A customer goes into a 7-Eleven store and chooses four items. The guy at the checkout charges him $7.11
Intrigued by the coincidence, the customer asks how the total was arrived at, and the clerk tells him he simply multiplied the prices of the four items together.
"Multiplied!" says our hero, "But you're supposed to add!"
The clerk apologises and does the calculation again, but the total is still $7.11
What were the prices of the four items?
$3.16 $1.50 $1.25 $1.20
I asked my nephew this puzzle the other day, but I'd misremembered the number of items, and told him it was three. When he couldn't solve it, I googled the answer, and sent him the four-item solution, but this got me wondering whether there was a solution for three items...
So I wrote a little Python program to check. I found a three-item solution with an exact sum total, but the product total was off by 0.02 cents (0.0002 dollars). By allowing the items to be priced to the tenth of a cent, I got an exact solution.
Can you find the two three-item solutions? You'll need some sort of calculating device, unless you're a much better mathematician than I am.
How do you actually solve it, though? I'm great a maths and at puzzles, but not always great at maths puzzles.
This is as far as I got:
Code:
Let C = 7.11
a + b + c + d = a*b*c*d = C
(a+b+c+d)/C = 1
a/C + b/C + c/C + d/C = 1
1/(b*c*d) + 1/(a*c*d) + 1/(a*b*d) + 1/(a*b*c) = 1
When I got to the 4th step and C fell out of scope, that's when I thought I'm probably not on the right track.

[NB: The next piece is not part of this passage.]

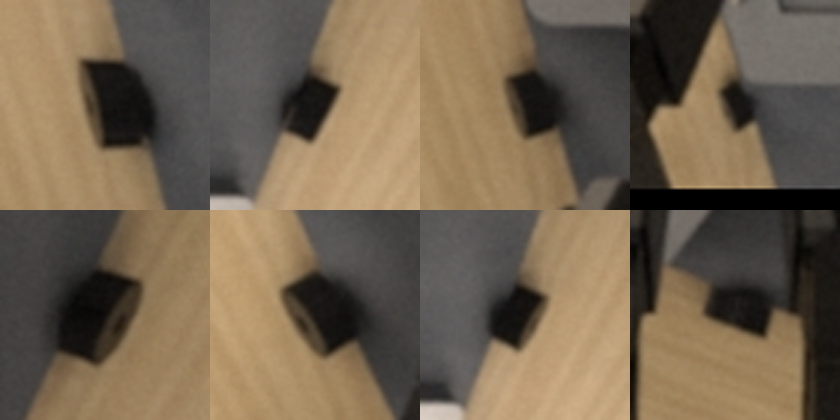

I did google for "sum equals product" but I didn't want to dive too deeply in case I found a spoiler for this specific puzzle. Most of the results I saw had to do with integer solutions anyway, though. (I guess if you scale the problem by 100, we are in the integer space, at least for the 4-item solution)
Let C = 7.11
a + b + c + d = a*b*c*d = C
a = C - b - c - d
b = C - a - c - d
c = C - a - b - d
d = C - a - b - c
Substitute a and solve for b:
b = C - (C - b - c - d) - c - d
= b + c + d - c - d
= b
I mean ...
That the setup didn't involve the product probably should have been a clue that it was bullshit.
You can't solve it using simultaneous equations, because there are fewer equations than unknowns. The search for integer solution(s) (.01 dollars for this puzzle) falls into an area known as Diophantine analysis. There are some good articles on that on Wikipedia and elsewhere.
I'm hopeless at algebra, and always make lots of mistakes, but I like programming, and this problem is small enough to be solved by a simple program in about ten lines of code - probably fewer if you sacrifice clarity for brevity.
My code is a recursive routine. It accepts a sum target, and a product target as parameters, plus the number of unknowns remaining and a start value. There is also a global increment valuč (0.01 for cents in this case). When there are only two unknowns remaining, it tries all the values from start up to sqrt(product_total) for a, calculates sum_total - a for b, and finds the a,b pair where a×b is closest to the product total. It returns the lowest pair and the lowest error. When the recursive routine has more than two unknowns, it runs a loop from start up to nth root of product_total for an item, and calls itself with one less unkown, computing the new sum and product targets by subtracting/dividing the chosen value. It uses the chosen value as the start value for the next level of recursion. The return value of the function is the lowest error found at that recursion level, and a list of the values that result in that error. So the routine just runs the loop, remembering the lowest values found, appends the chosen value to that lowest result list, and returns that up to the outer recursion level.
It quickly arrives at the solution(s) with the lowest error. It found the 'solution' with the 0.0002 dollar product error for the 7-11 three-item case, and by running it again with a step size of 0.001 dollars, it found the exact three-item solution.
The very slight simplification I can offer - I don't think you mentioned this cep - is on prime factors:
Given the prices a, b, c, d as positive (obviously) whole numbers of cents (or tenths of cents in the second case)
then a/100 * b/100 * c/100 * d/100 = 7.11
ie abcd = 711 000 000
so each of a,b,c,d are factors of 711000000, so they are products of its prime factors 2⁶·3˛·5⁶·79 which limits the number of combinations you need to consider (ironically, 7 and 11 cents are not possible).
And of course they are each less than 711 (7110 in the tenths case), so it's not too important if I've miscounted the powers of 10 there.
I shouldn't have said 'exact solution' There is a very slight error, of 0.000012 cents. My Python code was rounding the answers it printed to two decimal places beyond the the increment size, so I didn't see the error.
Here's my 'near-enough-for-accounting-purposes' "solution".
$3.448 $2.967 $0.695
I suppose the obvious bonus problems are:
What resolution is needed for an exact 3-item solution? (May not be possible using just powers of 10, so I suppose third-of-a-cent and other odd fractions might be needed).
(Difficult) Are there any 7-item or 11-item solutions, and if so what resolution is necessary to achieve them.